We can find observable transits for a single planet by specifying:
where
as anastroplan.Observer
object for the location from which you're observingwhen
as anastropy.time.Time
object for the time from which you'd like to start considering transitswindow
as anastropy.unit.Quantity
object with units of time, to indicate how long of a window over which you'd like to search for transits
a_few_transits = one_transiting_planet.show_upcoming_transits(
where=observatory, when=date, window=10 * u.day
)
This function returns a table, indicating the transit ingress, midoint, and egress, all as astropy Time
objects.
a_few_transits
name | ingress | midpoint | egress | target | ra | dec | magnitude_gaia | transit_depth | stellar_radius | distance |
---|---|---|---|---|---|---|---|---|---|---|
deg | deg | mag | solRad | pc | ||||||
str29 | Time | Time | Time | object | float64 | float64 | float64 | float64 | float64 | float64 |
GJ 1214 b | 2460829.8077558265 | 2460829.825873743 | 2460829.8439916596 | <FixedTarget "GJ 1214 b" at SkyCoord (ICRS): (ra, dec) in deg (258.8313991, 4.9606795)> | 258.8313991 | 4.9606795 | 13.0089 | 0.01343 | 0.2162 | 14.6427 |
GJ 1214 b | 2460837.709778481 | 2460837.727896398 | 2460837.7460143147 | <FixedTarget "GJ 1214 b" at SkyCoord (ICRS): (ra, dec) in deg (258.8313991, 4.9606795)> | 258.8313991 | 4.9606795 | 13.0089 | 0.01343 | 0.2162 | 14.6427 |
We can also search for any observable transits for any planet in a larger population.
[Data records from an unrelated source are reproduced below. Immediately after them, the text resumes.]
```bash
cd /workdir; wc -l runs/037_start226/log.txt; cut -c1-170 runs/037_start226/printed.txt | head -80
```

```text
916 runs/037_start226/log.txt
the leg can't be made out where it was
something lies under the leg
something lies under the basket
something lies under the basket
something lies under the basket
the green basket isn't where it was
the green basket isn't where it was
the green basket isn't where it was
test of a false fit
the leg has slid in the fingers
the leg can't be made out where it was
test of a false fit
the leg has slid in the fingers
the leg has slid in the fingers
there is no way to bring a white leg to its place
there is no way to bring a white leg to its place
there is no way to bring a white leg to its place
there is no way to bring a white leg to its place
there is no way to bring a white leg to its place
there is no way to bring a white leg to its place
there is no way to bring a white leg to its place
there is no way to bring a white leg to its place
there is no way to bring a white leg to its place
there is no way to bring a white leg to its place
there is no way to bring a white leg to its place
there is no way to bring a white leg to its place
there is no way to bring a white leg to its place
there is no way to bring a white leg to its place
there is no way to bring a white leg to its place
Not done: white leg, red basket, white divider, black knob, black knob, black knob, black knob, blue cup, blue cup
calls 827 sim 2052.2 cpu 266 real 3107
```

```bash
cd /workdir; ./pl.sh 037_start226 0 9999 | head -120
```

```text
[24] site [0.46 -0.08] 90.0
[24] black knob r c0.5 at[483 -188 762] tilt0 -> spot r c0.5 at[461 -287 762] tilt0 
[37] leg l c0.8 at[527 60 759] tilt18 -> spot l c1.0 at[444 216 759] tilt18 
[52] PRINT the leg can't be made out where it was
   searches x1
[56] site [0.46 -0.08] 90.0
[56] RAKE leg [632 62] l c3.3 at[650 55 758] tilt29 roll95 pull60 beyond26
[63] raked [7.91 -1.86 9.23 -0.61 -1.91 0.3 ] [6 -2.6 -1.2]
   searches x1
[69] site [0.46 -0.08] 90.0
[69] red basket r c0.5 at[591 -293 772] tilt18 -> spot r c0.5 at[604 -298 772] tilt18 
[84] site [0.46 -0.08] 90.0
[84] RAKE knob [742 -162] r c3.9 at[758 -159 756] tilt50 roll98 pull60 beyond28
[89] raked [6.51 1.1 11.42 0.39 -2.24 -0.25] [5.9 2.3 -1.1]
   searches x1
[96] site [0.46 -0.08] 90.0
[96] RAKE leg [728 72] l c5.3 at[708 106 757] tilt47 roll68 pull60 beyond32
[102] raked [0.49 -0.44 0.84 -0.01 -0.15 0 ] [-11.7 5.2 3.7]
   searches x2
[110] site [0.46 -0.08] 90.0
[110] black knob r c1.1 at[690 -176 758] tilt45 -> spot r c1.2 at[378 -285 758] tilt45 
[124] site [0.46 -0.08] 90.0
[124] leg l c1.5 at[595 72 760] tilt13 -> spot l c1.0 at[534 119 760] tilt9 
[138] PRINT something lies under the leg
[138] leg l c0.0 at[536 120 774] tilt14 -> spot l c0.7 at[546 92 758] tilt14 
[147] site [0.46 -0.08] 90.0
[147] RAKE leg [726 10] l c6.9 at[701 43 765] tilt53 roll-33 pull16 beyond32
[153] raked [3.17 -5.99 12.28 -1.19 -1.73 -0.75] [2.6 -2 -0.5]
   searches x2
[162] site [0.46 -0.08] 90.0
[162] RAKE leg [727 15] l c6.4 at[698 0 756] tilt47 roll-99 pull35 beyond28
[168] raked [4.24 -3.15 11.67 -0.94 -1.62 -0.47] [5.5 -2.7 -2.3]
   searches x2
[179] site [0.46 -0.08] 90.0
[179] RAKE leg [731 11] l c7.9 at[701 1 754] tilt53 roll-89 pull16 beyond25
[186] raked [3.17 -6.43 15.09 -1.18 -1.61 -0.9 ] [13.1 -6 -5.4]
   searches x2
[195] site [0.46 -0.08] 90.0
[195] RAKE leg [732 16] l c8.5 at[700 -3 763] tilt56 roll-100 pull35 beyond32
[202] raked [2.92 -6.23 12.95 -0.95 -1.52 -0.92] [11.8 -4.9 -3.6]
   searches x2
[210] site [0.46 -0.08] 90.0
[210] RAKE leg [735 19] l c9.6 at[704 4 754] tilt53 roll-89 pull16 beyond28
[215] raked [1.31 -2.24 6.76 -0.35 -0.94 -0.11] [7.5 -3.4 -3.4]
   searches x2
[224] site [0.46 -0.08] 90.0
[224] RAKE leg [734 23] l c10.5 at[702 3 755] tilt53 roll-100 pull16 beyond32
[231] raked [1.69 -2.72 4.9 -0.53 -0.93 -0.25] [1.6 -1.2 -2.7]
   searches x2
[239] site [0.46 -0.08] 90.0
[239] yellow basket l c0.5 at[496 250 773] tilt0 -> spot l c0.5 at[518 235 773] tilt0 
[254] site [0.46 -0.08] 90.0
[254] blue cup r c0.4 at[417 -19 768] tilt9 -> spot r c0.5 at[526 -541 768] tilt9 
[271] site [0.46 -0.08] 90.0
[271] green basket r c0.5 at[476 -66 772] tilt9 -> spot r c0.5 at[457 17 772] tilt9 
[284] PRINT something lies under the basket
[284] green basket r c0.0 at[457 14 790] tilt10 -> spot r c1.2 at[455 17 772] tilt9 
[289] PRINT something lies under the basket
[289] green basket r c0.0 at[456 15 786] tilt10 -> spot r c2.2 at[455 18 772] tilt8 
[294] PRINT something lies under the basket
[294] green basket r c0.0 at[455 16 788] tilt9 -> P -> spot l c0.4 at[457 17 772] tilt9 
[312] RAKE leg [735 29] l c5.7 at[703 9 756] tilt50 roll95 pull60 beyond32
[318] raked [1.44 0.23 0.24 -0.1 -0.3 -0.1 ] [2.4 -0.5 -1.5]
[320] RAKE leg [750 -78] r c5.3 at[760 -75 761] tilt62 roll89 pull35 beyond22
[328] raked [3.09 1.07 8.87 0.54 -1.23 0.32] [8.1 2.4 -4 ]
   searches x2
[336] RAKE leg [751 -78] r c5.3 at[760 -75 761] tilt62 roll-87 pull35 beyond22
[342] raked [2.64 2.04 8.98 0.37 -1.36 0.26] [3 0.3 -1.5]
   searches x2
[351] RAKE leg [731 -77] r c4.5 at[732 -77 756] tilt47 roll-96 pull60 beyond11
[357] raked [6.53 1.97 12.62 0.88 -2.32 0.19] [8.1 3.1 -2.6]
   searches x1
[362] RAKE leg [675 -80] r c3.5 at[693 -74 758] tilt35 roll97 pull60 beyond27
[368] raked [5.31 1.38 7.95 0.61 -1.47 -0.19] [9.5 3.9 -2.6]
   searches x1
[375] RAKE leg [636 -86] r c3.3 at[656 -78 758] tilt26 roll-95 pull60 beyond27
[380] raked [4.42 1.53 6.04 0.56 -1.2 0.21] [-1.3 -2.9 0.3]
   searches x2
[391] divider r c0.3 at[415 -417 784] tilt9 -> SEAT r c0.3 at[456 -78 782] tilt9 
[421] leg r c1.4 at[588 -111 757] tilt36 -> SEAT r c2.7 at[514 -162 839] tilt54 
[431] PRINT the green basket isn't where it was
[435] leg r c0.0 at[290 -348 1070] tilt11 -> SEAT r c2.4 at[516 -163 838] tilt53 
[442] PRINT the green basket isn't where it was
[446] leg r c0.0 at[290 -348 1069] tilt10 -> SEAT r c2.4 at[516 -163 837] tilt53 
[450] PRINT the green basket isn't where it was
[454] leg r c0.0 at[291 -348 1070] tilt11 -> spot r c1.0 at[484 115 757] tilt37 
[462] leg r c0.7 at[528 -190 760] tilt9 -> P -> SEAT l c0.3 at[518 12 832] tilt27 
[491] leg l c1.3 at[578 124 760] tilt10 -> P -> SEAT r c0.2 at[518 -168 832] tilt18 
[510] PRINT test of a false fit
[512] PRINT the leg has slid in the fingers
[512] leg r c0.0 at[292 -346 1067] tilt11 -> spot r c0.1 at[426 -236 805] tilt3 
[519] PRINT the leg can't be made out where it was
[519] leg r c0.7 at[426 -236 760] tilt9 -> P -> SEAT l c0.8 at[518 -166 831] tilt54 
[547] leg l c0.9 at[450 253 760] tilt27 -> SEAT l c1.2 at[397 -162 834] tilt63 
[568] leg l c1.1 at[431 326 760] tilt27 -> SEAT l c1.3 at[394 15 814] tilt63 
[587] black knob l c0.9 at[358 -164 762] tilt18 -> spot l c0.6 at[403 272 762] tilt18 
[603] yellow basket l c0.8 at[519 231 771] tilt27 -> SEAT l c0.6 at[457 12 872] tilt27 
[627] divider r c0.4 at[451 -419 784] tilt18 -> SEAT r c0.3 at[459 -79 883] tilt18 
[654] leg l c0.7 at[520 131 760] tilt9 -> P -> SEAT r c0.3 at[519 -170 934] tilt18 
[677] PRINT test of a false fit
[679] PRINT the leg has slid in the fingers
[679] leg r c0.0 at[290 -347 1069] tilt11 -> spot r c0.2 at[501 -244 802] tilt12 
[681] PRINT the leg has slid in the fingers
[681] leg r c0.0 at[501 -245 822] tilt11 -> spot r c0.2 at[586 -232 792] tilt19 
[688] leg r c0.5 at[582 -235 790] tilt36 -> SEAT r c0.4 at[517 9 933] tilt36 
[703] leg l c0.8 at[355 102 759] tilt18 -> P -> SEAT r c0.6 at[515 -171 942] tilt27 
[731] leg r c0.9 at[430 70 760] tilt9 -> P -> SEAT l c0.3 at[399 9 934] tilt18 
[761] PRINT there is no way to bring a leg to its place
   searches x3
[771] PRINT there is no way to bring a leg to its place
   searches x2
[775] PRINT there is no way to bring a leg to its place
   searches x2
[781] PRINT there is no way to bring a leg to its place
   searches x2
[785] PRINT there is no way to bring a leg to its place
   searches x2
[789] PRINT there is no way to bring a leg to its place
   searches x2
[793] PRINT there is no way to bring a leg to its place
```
lots_of_transits = nearby_transiting_planets.show_upcoming_transits(
where=observatory, when=date, window=10 * u.day
)
We could not predict transits for these planets: ☹️ TOI-4527.01 | T0= 2459474.200243 d | P= nan d | dt= nan h ☹️ ☹️ TOI-5388.01 | T0= 2459630.895748 d | P= nan d | dt= nan h ☹️
If any planets in a population are missing the data needed to plan a transit (period
, transit_midpoint
, transit_duration
), they'll appear in a table indicating what needs to fixed (for example, with .update_values
) in order for transits to be predicted.